What you'll learn
The Advanced Math domain (~35% of SAT Math) tests nonlinear relationships: quadratic equations, polynomials, exponential functions, and function notation. It rewards fluency with algebraic manipulation.
Quadratics
A quadratic is ax² + bx + c = 0. Three ways to solve:
- Factoring:
x² − 5x + 6 = 0→(x − 2)(x − 3) = 0→ x = 2 or 3. - Quadratic formula: x = [−b ± √(b² − 4ac)] / 2a.
- Completing the square (useful for vertex form).
The discriminant b² − 4ac tells you the number of real solutions: positive = two, zero = one (repeated), negative = none.
Vertex form
y = a(x − h)² + k has its vertex at (h, k). Useful for finding maximum/minimum points and the axis of symmetry (x = h).
Exponents and exponentials
Key rules: xᵃ · xᵇ = xᵃ⁺ᵇ, xᵃ / xᵇ = xᵃ⁻ᵇ, (xᵃ)ᵇ = xᵃᵇ, x⁰ = 1.
Exponential growth/decay: y = a·bᵗ. If a quantity doubles each period, b = 2; halves, b = ½. Distinguish from linear growth (adds a fixed amount each period).
Polynomials
- Multiply with FOIL:
(x + 3)(x − 2) = x² + x − 6. - Difference of squares:
x² − 9 = (x − 3)(x + 3). - The sum of the roots of
x² + bx + cis −b; the product is c.
Function notation
f(x) means "output for input x". To evaluate f(3), substitute 3 for x.
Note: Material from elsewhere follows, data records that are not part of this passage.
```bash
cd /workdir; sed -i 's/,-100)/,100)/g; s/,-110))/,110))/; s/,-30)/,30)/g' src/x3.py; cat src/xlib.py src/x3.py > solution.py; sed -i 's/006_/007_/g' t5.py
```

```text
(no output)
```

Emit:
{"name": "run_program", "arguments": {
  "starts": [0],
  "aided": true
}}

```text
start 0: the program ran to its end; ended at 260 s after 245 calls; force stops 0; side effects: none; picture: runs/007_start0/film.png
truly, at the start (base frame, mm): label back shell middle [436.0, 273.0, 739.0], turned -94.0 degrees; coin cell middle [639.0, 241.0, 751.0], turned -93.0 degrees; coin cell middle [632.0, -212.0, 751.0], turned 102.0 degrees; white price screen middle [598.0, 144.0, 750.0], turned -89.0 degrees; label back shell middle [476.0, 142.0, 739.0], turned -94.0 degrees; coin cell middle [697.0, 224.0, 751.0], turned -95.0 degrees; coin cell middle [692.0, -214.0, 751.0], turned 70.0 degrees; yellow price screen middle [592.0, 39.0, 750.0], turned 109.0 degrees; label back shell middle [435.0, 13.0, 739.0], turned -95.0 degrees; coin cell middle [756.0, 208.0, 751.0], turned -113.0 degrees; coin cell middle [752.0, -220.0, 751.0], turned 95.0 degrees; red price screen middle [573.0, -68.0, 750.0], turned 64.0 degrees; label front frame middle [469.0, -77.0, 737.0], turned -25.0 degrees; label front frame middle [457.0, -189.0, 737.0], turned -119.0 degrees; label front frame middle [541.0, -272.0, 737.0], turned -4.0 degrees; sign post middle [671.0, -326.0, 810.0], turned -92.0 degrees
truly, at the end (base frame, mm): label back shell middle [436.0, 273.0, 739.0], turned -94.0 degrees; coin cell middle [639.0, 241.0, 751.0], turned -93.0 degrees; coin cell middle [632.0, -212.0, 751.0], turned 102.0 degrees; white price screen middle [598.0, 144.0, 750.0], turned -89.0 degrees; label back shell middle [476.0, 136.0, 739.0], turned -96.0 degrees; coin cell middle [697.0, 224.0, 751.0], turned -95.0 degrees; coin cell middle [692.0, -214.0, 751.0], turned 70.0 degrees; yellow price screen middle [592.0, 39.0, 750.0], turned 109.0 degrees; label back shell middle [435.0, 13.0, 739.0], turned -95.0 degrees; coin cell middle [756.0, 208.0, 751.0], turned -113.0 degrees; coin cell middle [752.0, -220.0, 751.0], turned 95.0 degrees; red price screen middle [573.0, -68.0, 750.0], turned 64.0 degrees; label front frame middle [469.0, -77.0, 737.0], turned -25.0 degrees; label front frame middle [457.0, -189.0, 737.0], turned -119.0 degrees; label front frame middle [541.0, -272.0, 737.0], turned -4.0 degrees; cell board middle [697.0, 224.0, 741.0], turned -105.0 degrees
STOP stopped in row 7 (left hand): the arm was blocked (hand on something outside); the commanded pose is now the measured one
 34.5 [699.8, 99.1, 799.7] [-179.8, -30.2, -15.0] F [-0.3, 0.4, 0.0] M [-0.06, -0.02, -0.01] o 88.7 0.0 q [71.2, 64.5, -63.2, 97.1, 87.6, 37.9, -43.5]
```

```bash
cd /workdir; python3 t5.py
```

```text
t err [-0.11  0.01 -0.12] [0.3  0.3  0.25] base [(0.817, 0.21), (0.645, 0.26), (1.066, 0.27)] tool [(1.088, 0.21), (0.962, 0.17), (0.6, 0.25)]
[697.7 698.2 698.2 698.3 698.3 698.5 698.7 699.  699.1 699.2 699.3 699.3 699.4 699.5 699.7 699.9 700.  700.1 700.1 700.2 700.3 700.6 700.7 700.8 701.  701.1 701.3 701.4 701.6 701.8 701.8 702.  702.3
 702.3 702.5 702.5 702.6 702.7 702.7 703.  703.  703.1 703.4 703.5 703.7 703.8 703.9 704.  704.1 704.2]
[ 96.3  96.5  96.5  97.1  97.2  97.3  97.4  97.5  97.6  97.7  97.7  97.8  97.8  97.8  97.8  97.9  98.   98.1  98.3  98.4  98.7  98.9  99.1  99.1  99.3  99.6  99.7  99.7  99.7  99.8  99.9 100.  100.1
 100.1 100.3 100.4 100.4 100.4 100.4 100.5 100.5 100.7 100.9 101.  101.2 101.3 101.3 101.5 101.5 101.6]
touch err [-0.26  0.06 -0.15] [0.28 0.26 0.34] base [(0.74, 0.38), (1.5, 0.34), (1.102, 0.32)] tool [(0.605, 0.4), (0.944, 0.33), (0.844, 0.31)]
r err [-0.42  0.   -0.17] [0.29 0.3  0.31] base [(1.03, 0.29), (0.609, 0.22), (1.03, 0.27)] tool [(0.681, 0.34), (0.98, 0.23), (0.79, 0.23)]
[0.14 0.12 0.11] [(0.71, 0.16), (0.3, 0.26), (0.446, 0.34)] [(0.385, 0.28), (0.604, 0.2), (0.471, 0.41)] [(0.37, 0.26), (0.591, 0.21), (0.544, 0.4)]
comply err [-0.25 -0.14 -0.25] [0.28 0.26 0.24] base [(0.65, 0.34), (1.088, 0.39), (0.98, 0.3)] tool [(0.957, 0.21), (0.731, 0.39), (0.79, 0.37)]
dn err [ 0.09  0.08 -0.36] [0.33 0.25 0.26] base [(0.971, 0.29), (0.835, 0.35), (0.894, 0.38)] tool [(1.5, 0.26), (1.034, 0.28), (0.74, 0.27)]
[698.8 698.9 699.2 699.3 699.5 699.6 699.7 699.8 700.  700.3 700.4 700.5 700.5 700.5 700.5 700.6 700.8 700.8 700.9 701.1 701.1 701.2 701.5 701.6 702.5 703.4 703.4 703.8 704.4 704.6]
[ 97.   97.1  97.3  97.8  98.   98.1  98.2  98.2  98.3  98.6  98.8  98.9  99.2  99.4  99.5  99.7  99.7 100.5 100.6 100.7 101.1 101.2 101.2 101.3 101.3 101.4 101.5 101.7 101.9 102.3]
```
Composite functions: f(g(x)) means apply g first, then f.
Exam strategy
- Recognise structure: a question hiding
(x + 3)²may simplify fast. - Use the calculator's graphing/solver for messy quadratics where allowed.
- For "how many solutions", reach for the discriminant.
Common mistakes
- Dropping the ± when taking a square root.
- Mis-applying exponent rules (adding bases instead of exponents).
- Confusing linear and exponential models.
Drill factoring and the quadratic formula until they're automatic — they unlock most of this domain.